Atoms are composed of a positively charged nucleus surrounded by negatively charged electrons that occupy three dimensional regions in space called orbitals. An electron has 95% chance of occupying an orbital. Where is the electron if it is not found in the orbital? Explore the fascinating world of quantum mechanics in this video.

Different orbitals have different energy levels and shapes. For example, s orbitals have a spherical shape and p orbitals are dumbbell in shape (figure 1.1.9). The 2s orbital is larger than the 1s orbital. Similarly, 3p orbitals are larger than 2p orbitals. However, px, py and pz orbitals are similar in size when they reside in the same shell. For example, 2px is of the same size as 2py and 2pz. The p orbitals residing in the same shell have the same energy. Such orbitals are known as degenerate orbitals. Do the p orbitals differ at all? Yes, they differ in their orientation in space.

Figure 1.1.9: s and p Orbitals
Credits: https://commons.wikimedia.org/wiki/File:S-p-Orbitals.svg

1.1.9 Hybridization in a Carbon Atom

The 2s and 2p orbitals in a carbon atom mix or hybridize to form hybridized atomic orbitals. The concept of hybridization helps us understand how carbon forms four equivalent tetrahedral bonds and, how carbon atoms form double and triple bonds with other carbon and heteroatoms.

1.1.9.1 sp3 Hybridization

An s orbital and three p orbitals on an atom can combine, or hybridize, to form four equivalent atomic orbitals with tetrahedral orientation.
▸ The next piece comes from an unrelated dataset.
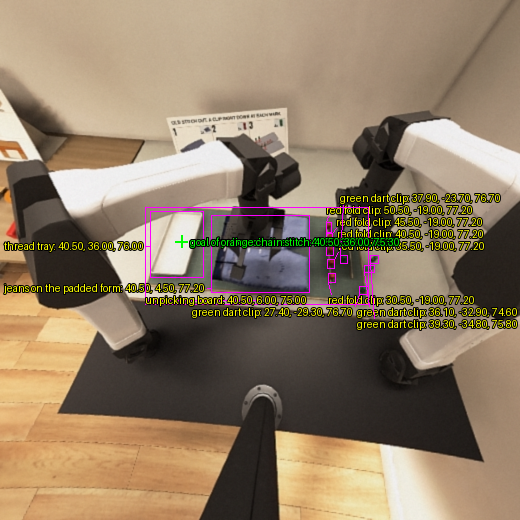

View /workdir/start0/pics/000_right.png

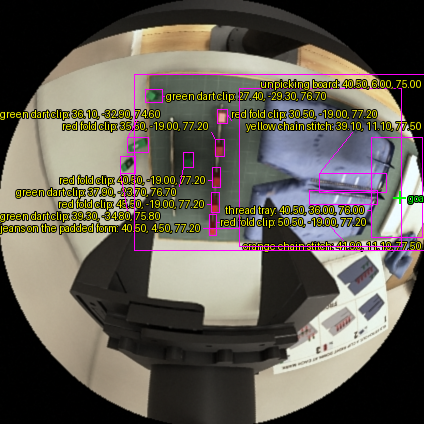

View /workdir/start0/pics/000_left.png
These tetrahedrally oriented orbitals are called sp3 hybrid orbitals. Note that the superscript 3 in the name sp3 tells how many of each type of atomic orbital combine to form the hybrid (figure 1.1.10).

 

Figure 1.1.10: Four sp3 hybrid orbitals, oriented toward the corners of a regular tetrahedron, are formed by the combination of an s orbital and three p orbitals (red/blue). The sp3 hybrids have two lobes and are unsymmetrical about the nucleus, giving them adirectionality and allowing them to form strong bonds to other atoms.

The asymmetry of sp3 orbitals arises because, as noted previously, the two lobes of a p orbital have different algebraic signs, + and –, in the wave function. Thus, when a p orbital hybridizes with an s orbital, the positive p lobe adds to the s orbital but the negative p lobe subtracts from the s orbital. The resultant hybrid orbital is therefore unsymmetrical about the nucleus and is strongly oriented in one direction. When each of the four identical sp3 hybrid orbitals of a carbon atom overlaps with the 1s orbital of a hydrogen atom, four identical C–H bonds are formed and methane results. Each C–H bond in methane has a strength of 439 kJ/mol (105 kcal/mol) and a length of 109 pm (figure 1.1.11). Because the four bonds have a specific geometry, we also can define a property called the bond angle. The angle formed by each H–C–H is 109.5°, the so-called tetrahedral angle. Methane thus has the structure shown in the following figure.

Figure 1.1.11: The structure of methane, showing its 109.5° bond angles and tetrahedral shape

 

We can picture the ethane molecule by imagining that the two carbon atoms bond to each other by head-on sigma (σ) overlap of an sp3 hybrid orbital from each (figure 1.1.12). The remaining three sp3 hybrid orbitals on each carbon overlap with the 1s orbitals of three hydrogens to form the six C–H bonds. The C–H bonds in ethane are similar to those in methane, although a bit weaker: 421 kJ/mol (101 kcal/mol) for ethane versus 439 kJ/mol for methane. The C–C bond is 153 pm in length and has a strength of 377 kJ/mol (90 kcal/mol). All the bond angles of ethane are near, although not exactly at, the tetrahedral value of 109.5°.

 

Figure 1.1.12: The carbon–carbon bond is formed by σ overlap of two sp3 hybrid orbitals.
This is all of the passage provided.